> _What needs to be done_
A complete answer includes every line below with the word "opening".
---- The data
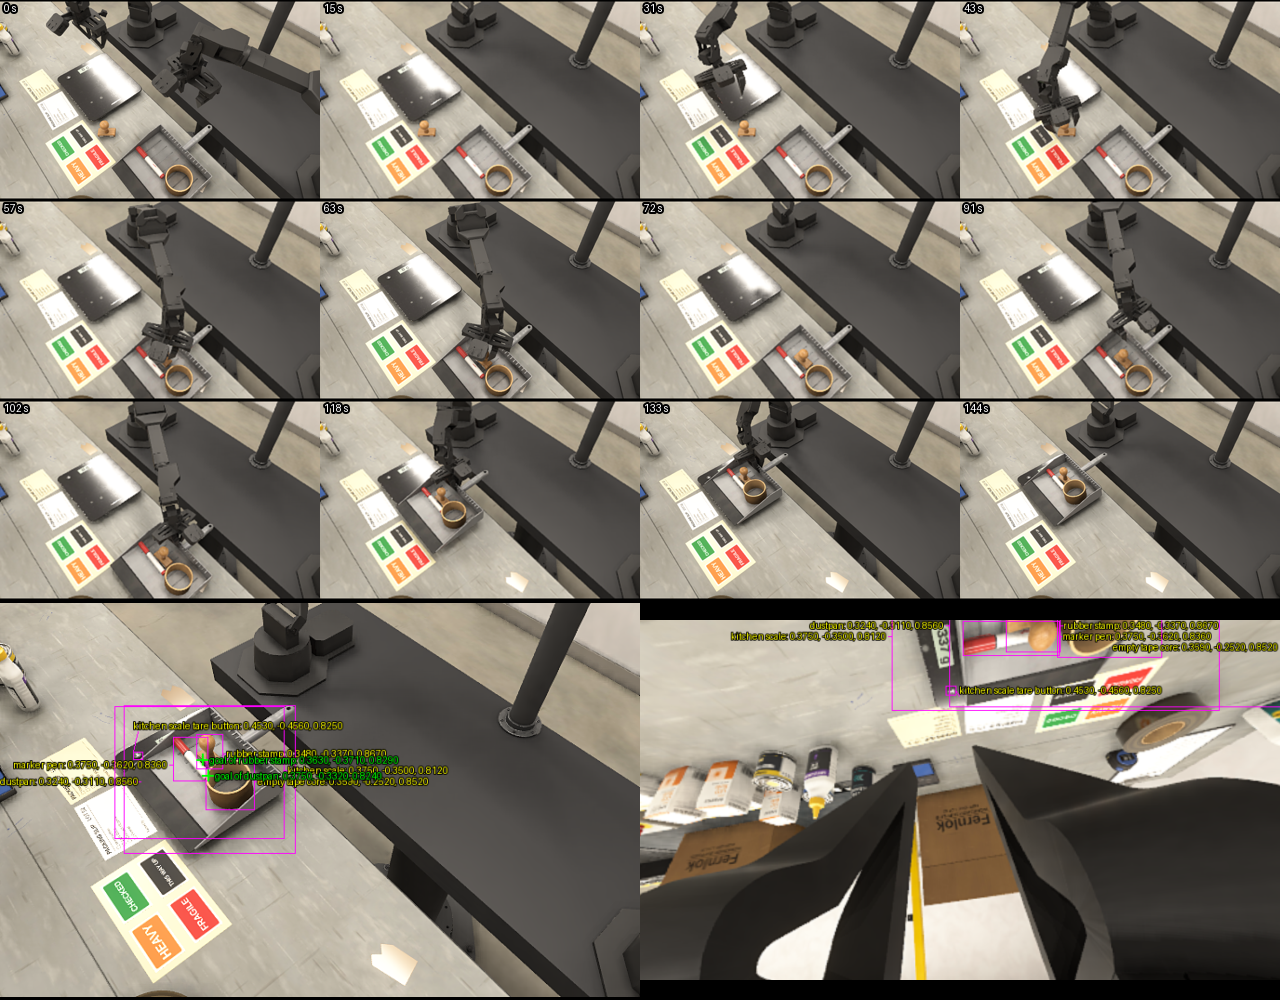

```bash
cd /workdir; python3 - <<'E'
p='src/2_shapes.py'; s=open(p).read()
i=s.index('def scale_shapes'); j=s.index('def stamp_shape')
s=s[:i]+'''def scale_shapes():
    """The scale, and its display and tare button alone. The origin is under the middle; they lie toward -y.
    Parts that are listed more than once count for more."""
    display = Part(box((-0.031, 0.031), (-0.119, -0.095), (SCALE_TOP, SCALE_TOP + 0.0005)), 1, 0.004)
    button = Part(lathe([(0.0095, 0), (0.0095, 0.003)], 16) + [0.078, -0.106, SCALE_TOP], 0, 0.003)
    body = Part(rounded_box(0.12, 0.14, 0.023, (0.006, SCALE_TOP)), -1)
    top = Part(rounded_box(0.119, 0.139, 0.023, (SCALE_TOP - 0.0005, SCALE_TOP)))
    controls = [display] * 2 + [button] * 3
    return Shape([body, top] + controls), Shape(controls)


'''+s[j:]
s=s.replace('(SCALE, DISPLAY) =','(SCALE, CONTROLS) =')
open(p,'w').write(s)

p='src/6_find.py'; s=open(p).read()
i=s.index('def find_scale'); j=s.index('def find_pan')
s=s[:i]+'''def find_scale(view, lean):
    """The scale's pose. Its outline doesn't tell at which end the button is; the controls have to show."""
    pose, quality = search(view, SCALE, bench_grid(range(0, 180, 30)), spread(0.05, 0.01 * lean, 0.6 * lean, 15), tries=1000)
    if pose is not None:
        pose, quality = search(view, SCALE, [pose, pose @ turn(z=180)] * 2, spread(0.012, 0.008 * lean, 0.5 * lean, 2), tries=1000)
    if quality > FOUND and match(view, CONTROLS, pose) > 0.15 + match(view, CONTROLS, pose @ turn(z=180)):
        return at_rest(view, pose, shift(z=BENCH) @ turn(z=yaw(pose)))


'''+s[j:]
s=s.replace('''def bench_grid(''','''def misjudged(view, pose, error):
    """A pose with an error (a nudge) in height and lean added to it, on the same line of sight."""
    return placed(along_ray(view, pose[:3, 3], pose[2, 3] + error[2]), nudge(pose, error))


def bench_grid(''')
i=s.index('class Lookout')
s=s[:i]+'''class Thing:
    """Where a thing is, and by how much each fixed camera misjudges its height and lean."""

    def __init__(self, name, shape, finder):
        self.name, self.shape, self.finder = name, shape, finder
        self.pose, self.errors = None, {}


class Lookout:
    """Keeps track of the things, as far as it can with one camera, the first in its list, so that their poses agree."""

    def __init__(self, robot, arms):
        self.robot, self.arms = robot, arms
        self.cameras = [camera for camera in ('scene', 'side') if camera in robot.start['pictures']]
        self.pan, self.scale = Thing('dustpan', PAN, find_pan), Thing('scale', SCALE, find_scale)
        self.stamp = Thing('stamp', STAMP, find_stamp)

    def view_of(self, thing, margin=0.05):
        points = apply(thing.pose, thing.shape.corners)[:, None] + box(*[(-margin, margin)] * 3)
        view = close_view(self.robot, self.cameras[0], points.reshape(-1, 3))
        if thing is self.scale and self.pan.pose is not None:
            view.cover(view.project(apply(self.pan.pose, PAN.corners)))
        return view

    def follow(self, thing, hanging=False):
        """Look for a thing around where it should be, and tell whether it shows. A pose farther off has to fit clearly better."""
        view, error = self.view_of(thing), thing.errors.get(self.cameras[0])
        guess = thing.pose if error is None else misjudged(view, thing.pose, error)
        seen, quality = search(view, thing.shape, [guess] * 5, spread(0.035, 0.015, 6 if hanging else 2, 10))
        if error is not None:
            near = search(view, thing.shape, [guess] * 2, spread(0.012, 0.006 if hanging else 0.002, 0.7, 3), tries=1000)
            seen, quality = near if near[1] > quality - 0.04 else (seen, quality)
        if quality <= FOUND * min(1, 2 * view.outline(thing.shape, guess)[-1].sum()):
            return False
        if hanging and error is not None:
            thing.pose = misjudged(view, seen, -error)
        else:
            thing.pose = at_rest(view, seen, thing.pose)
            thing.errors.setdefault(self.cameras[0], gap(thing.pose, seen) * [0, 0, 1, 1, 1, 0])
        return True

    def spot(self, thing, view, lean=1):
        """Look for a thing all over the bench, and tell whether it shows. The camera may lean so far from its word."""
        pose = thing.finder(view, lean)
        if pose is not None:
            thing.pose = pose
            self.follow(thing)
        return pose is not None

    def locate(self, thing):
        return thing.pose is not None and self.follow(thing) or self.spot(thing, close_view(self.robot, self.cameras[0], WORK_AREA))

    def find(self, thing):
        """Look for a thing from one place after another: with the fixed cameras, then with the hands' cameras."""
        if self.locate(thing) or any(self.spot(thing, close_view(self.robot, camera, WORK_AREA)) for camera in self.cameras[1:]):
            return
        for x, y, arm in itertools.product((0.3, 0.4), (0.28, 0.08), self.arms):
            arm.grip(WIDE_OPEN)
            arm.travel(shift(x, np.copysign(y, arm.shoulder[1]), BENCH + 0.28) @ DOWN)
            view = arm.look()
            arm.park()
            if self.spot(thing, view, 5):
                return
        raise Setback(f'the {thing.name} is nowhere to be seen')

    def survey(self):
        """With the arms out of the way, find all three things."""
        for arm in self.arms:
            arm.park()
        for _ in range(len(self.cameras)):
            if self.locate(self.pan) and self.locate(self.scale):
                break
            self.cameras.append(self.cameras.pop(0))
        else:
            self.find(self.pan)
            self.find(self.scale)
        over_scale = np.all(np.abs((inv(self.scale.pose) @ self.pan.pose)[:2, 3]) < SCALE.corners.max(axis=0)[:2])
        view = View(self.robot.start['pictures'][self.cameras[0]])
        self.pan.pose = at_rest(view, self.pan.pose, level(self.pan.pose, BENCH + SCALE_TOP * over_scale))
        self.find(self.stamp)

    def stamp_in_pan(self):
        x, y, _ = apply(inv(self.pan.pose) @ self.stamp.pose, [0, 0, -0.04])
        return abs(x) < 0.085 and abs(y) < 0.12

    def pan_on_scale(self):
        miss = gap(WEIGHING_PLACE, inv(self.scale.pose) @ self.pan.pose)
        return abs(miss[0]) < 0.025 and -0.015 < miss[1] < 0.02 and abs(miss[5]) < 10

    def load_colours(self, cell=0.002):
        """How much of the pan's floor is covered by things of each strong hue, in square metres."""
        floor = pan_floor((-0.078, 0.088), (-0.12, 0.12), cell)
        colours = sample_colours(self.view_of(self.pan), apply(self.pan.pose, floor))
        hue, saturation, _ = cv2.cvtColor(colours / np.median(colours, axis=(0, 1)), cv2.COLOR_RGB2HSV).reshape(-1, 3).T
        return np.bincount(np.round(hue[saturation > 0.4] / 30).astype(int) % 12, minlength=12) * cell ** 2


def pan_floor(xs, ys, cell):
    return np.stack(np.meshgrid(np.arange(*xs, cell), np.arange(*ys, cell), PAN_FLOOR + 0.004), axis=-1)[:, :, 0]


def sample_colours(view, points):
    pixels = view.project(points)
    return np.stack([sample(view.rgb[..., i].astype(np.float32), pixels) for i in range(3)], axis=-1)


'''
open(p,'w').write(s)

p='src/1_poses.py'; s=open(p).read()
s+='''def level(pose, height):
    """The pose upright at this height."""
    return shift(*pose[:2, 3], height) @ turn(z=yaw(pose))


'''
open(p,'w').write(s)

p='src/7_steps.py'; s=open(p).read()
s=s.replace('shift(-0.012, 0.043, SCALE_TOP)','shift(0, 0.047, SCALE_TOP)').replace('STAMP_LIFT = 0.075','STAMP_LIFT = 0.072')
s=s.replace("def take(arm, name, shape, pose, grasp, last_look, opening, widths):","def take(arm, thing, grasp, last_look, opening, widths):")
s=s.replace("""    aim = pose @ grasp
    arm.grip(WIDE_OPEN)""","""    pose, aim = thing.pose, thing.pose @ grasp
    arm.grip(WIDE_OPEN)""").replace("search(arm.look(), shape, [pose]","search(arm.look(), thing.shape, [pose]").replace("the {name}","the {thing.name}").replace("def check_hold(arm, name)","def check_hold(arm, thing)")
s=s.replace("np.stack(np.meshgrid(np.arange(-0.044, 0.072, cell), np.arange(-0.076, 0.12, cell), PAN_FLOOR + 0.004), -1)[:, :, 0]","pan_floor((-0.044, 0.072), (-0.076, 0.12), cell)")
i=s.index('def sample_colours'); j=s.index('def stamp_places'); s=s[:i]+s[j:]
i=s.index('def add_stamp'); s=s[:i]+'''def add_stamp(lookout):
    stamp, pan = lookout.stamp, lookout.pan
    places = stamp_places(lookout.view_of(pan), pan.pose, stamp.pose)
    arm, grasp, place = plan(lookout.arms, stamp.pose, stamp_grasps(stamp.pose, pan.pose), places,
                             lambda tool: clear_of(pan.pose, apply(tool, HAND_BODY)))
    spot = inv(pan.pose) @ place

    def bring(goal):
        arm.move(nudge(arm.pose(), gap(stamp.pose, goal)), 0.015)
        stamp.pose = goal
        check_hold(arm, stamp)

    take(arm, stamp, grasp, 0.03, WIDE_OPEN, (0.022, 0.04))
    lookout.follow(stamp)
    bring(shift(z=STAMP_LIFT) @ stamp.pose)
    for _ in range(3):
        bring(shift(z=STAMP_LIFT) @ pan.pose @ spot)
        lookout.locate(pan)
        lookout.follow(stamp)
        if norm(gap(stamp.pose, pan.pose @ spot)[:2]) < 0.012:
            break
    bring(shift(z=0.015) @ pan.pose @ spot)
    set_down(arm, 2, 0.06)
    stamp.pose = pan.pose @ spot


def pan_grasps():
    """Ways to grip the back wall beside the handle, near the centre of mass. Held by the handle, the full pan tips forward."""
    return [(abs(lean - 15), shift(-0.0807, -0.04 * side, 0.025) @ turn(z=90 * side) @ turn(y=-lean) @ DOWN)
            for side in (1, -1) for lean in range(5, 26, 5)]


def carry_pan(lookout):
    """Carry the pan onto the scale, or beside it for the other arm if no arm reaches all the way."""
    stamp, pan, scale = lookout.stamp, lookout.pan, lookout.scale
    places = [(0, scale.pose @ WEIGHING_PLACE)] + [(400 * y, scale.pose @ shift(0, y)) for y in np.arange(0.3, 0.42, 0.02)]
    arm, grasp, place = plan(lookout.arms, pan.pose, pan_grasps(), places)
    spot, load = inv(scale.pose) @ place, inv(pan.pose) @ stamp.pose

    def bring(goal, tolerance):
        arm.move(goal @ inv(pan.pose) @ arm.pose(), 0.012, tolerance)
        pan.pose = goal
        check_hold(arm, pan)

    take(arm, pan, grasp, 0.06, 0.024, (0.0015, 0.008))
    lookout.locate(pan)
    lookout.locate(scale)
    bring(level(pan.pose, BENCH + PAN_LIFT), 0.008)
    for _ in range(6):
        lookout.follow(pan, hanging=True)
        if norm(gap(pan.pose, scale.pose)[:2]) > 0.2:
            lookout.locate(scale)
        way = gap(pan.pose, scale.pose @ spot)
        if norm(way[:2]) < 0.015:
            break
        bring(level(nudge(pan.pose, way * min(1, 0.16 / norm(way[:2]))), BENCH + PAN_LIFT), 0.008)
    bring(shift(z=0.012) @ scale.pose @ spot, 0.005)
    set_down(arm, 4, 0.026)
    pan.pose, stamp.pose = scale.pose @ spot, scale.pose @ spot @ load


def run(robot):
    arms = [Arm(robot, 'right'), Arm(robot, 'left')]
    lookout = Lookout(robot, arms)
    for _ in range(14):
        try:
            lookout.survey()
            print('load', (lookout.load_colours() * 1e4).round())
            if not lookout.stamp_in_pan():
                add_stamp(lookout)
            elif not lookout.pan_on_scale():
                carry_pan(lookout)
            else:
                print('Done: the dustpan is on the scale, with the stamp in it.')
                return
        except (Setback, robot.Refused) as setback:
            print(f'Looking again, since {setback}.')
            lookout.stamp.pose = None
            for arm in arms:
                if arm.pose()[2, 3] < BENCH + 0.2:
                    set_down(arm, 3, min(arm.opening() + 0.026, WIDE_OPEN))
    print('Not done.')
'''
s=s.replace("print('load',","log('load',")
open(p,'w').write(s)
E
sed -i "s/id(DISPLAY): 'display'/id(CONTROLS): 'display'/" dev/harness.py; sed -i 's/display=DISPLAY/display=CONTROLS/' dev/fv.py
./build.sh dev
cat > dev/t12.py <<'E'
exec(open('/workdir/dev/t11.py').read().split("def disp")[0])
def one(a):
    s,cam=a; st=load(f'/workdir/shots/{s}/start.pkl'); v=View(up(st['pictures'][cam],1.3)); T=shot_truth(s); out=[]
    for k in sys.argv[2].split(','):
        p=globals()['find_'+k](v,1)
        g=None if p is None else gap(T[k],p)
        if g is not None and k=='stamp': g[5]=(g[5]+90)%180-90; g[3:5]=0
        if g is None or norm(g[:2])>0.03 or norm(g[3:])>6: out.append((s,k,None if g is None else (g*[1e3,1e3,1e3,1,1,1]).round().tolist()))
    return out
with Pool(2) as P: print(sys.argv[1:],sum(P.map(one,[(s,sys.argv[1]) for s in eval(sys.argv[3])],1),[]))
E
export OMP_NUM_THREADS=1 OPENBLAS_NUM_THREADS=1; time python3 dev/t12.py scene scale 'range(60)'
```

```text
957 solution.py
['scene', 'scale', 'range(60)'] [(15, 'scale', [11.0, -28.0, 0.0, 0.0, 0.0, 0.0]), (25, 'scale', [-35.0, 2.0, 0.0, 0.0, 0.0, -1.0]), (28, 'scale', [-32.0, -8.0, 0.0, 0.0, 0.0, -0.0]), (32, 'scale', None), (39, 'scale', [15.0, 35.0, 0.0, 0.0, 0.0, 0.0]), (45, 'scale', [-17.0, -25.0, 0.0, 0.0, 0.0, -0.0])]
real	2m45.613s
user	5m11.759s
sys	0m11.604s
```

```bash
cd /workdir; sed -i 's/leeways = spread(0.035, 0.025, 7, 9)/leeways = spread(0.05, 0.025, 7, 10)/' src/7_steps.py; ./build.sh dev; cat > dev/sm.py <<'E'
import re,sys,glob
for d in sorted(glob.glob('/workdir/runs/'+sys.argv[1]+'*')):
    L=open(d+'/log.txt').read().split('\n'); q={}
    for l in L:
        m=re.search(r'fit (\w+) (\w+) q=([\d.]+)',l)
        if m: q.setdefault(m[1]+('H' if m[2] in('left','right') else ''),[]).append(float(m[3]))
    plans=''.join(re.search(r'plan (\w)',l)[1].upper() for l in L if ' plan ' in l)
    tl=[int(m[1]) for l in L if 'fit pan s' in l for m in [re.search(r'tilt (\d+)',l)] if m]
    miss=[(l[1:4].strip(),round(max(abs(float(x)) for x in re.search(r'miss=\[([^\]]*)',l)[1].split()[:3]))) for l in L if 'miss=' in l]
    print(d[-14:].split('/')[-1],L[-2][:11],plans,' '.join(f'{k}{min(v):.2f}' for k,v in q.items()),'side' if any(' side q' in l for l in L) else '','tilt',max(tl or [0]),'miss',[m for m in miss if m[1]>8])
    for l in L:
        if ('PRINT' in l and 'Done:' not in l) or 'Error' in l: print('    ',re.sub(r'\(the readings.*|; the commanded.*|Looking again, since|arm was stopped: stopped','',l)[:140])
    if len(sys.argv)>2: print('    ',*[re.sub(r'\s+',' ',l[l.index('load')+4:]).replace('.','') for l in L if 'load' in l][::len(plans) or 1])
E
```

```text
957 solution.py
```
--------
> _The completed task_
s=s.replace("def take(arm, name, shape, pose, grasp, last_look, opening, widths):","def take(arm, thing, grasp, last_look, opening, widths):")
                    set_down(arm, 3, min(arm.opening() + 0.026, WIDE_OPEN))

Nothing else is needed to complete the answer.